Upaya selanjutnya, Tim Pemerintah Kabupaten Banyuwangi melakukan konsultasi ke Direktorat Jenderal Pendidikan Tinggi Jakarta pada tanggal 27 Juni 2007. Hasil dari konsultasi tersebut adalah untuk saat ini pendirian Perguruan Tinggi baru sudah tidak diperkenankan, sampai menunggu kebijakan baru dari Dirjen Dikti. Adapun yang masih diperbolehkan adalah peningkatan status atau pengembangan dari Akademi ke Politeknik, dari Politeknik ke Sekolah Tinggi dan dari Sekolah Tinggi ke Universitas.

Hasil konsultasi ini memberikan secercah harapan, walaupun pendirian Politeknik masih mengalami hambatan oleh karena aturan Dikti. Tim perintis Pemerintah Kabupaten Banyuwangi terus melakukan konsolidasi untuk mewujudkan berdirinya sebuah Politeknik di Kabupaten Banyuwangi. Pemda Banyuwangi melakukan koordinasi dan konsultasi ke Direktorat Jendral Pendidikan Tinggi Jakarta untuk mewujudkan Politeknik Banyuwangi.
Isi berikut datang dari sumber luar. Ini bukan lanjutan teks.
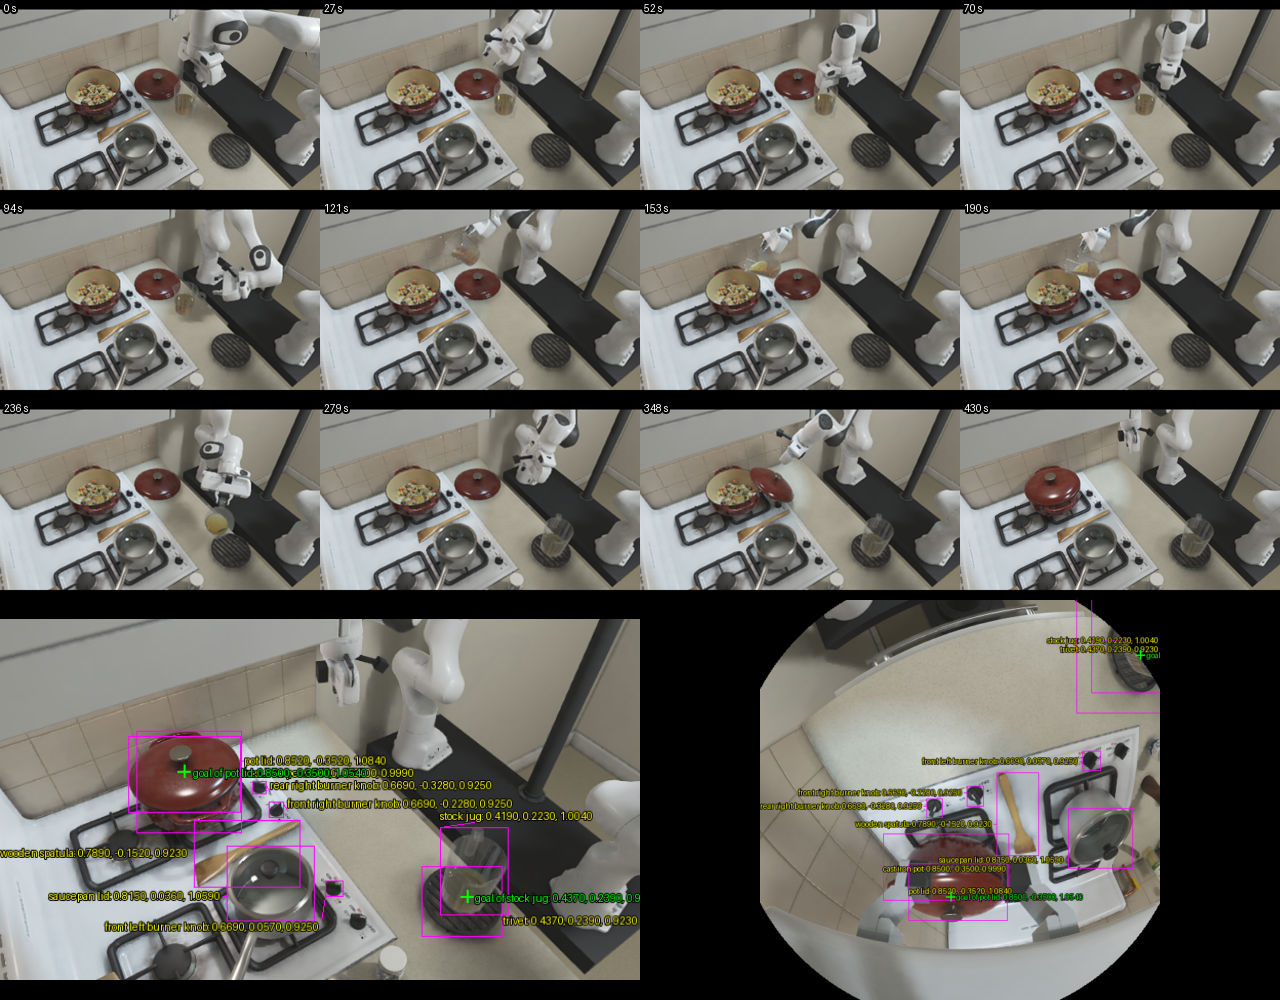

Hasil konsultasi memberikan arahan; 1) membantu dan memberikan pencerahan alih status AKABA Banyuwangi menjadi Politeknik Banyuwangi, 2) dalam usulannya AKABA ke Politeknik Banyuwangi perlu memperhatikan potensi wilayah melalui study kelayakan, dan 3) yang mengusulkan Politeknik harus yayasan di dukung sepenuhnya oleh pemda dan DPRD melalui Peraturan Daerah (Perda).

Selanjutnya untuk memenuhi arahan Dirjen Dikti terhadap Badan Hukum Pendidikan akhirnya Pemerintah Kabupaten Banyuwangi mereformasi Yayasan Pendidikan Rempeg Jagapati menjadi Yayasan Pendidikan Pemerintah Kabupaten Banyuwangi dengan kepengurusan yang baru. Hal ini dilakukan untuk mendukung dan mempercepat proses penyusunan proposal pendirian Politeknik dengan membuka 4 (empat) jurusan yaitu : 1) Teknik mesin otomotif, 2) Teknik elektronika komunikasi, 3) teknik elektro industri, 4) Ketatalaksanaan Pelayaran Niaga dan Kepelabuhan.

Proses dan upaya pelaksanaan terus berjalan. Harapan dan niat tersebut semakin kuat, atas karunia dan petunjuk Tuhan yang Maha kuasa. Pada tanggal 12 September 2007 akhirnya Dirjen Dikti memberikan kesempatan kepada Pemerintah Daerah untuk menyelenggarakan Politeknik Baru tahun 2008 melalui surat No. 2303/D2.2/2007. Pemda Banyuwangi kemudian mengirim 3 (tiga) orang peserta pada workshop penyusunan proposal pendirian Politeknik baru Batch II Tahun 2008 di Hotel Jayakarta Bandung pada tanggal 24 -25 September 2007. Hasil workshop tersebut kemudian dipresentasikan didepan pimpinan daerah (Bupati Banyuwangi, Sekretaris Daerah, dan Kepala Satuan Kerja Perangkat Daerah terkait). Selanjutnya Bupati memberikan instruksi untuk segera menindaklanjuti kesempatan emas ini. Tim task force disusun dan segera bekerja untuk menyusun proposal pendirian Politeknik daerah.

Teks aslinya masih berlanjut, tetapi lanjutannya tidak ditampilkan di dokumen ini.